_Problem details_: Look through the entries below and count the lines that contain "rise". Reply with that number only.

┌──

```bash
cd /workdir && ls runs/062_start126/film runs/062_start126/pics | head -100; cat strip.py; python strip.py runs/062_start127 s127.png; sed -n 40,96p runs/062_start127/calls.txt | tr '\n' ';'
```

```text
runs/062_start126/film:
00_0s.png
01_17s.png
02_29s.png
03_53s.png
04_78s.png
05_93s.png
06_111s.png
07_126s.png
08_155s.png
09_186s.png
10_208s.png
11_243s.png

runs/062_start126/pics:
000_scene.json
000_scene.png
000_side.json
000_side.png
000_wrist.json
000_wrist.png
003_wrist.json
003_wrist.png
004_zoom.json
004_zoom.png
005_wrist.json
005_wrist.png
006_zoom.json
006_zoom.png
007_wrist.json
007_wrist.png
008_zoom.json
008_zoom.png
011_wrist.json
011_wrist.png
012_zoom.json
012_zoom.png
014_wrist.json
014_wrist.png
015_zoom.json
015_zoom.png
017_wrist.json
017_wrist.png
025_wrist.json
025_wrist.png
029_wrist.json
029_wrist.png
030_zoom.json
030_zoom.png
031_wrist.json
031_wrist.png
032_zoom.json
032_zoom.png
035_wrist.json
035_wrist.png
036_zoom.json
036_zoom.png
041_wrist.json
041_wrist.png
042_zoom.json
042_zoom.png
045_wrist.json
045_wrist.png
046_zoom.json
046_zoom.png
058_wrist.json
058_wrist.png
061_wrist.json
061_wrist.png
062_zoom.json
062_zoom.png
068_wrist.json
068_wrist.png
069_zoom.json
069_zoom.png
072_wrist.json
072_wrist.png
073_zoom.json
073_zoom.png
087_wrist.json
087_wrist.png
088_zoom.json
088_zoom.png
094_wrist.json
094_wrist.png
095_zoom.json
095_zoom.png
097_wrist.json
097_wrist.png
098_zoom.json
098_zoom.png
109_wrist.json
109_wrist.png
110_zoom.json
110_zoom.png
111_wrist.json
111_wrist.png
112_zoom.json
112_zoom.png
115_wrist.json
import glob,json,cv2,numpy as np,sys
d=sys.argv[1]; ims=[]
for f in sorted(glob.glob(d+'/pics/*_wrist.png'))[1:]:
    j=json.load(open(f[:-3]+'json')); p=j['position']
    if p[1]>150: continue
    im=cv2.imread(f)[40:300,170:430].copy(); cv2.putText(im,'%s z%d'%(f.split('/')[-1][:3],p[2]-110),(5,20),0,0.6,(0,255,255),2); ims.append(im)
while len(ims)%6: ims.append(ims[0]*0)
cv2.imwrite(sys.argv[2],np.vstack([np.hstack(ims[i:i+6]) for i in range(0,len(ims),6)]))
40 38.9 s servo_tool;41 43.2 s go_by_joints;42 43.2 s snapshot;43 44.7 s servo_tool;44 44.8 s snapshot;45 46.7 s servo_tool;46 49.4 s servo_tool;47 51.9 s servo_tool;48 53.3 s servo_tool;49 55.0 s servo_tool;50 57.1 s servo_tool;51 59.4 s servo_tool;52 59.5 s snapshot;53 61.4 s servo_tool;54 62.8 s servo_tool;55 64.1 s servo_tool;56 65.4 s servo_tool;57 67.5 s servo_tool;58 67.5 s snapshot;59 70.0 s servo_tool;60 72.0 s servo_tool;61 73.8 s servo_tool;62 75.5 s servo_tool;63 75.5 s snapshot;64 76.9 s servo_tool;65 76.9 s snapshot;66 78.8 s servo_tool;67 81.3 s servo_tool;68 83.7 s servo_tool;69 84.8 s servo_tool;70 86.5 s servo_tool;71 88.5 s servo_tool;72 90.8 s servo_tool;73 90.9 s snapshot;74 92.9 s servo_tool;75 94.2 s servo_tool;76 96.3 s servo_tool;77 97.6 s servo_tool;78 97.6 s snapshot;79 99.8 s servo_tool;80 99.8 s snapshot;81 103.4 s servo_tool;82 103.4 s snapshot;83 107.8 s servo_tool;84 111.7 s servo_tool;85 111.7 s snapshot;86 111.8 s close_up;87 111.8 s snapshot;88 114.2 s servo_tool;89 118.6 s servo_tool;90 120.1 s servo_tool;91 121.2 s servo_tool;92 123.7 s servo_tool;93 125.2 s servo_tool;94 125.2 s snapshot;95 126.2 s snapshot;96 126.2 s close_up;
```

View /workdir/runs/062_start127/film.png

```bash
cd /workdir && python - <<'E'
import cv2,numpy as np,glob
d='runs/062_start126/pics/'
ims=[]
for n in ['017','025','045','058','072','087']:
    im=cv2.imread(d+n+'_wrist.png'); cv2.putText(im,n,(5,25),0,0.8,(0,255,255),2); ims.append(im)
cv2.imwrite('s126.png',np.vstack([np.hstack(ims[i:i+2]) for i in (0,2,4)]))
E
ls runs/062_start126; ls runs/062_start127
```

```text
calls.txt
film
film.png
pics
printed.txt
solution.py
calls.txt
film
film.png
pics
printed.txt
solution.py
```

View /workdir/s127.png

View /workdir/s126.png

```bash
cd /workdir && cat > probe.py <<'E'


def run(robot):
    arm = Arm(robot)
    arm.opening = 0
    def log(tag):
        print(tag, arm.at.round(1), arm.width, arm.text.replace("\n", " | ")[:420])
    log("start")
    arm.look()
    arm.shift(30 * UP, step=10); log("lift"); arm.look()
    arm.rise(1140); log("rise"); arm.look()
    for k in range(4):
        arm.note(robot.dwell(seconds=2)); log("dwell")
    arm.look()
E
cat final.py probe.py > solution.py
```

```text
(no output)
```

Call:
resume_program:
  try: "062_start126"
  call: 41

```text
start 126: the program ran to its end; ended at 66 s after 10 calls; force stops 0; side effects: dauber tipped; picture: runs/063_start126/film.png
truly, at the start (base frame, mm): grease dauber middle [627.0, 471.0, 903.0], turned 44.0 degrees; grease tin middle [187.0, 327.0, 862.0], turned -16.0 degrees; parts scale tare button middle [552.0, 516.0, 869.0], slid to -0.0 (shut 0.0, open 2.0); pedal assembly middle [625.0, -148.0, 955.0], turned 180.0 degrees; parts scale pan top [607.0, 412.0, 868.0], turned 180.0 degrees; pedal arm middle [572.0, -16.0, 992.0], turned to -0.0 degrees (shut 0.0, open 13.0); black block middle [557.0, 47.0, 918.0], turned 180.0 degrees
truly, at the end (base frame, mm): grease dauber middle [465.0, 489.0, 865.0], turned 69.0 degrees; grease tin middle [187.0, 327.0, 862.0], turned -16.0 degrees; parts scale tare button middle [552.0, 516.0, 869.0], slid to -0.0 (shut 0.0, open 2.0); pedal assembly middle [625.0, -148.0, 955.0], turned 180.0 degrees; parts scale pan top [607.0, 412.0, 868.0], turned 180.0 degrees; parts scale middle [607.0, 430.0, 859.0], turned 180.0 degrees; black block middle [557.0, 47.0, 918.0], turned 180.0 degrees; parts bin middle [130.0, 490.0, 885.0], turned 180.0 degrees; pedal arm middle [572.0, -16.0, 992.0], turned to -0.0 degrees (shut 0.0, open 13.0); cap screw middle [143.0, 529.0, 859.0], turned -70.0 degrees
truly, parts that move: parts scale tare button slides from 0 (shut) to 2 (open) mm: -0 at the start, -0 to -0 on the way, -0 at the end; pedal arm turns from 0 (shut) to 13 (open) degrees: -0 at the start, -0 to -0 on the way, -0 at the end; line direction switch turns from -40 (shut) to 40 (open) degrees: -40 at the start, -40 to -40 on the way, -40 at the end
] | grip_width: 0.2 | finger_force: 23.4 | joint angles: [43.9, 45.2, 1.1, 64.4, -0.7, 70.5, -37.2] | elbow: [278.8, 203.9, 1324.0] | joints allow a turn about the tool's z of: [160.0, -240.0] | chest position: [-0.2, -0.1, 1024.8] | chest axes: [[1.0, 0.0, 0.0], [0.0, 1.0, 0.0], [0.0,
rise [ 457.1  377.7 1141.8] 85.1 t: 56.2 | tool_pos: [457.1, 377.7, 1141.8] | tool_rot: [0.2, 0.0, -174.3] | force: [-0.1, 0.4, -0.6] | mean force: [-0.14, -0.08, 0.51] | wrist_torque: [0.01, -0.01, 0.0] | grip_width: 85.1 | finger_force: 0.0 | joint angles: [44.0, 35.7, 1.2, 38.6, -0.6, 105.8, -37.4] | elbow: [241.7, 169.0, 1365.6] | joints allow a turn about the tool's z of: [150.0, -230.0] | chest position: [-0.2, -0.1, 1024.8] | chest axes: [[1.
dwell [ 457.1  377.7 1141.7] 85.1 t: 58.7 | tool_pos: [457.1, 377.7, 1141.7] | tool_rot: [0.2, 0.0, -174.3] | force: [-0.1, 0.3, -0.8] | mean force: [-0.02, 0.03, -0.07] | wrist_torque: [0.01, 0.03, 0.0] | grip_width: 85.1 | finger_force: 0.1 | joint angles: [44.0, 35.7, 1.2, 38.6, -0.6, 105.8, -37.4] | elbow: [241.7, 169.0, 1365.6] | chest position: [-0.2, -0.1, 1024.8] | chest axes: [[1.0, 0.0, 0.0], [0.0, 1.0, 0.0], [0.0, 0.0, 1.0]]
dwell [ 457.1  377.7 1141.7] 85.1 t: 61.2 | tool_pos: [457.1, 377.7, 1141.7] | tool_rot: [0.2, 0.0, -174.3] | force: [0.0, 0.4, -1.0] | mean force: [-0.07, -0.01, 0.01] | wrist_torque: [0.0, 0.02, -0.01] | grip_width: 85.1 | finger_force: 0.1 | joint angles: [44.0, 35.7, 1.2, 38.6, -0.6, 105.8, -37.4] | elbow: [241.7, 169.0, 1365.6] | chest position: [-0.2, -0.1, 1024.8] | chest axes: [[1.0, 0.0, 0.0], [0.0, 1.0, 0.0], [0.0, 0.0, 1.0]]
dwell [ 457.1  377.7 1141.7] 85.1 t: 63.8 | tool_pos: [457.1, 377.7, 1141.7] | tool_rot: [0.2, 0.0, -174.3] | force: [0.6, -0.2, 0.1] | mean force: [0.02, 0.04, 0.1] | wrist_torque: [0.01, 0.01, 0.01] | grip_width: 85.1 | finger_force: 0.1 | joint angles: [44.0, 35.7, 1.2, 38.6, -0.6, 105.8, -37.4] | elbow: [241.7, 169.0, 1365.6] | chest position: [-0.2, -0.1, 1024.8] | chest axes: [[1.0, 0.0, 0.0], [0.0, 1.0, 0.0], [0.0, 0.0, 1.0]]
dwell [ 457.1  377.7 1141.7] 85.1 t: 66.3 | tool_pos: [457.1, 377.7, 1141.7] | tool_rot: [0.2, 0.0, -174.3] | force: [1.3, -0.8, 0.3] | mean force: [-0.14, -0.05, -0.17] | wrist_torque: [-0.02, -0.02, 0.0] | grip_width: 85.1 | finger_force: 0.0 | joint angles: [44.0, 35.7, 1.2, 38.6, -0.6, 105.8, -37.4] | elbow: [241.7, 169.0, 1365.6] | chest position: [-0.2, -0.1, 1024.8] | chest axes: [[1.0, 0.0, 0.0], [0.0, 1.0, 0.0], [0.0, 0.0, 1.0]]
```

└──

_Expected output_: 2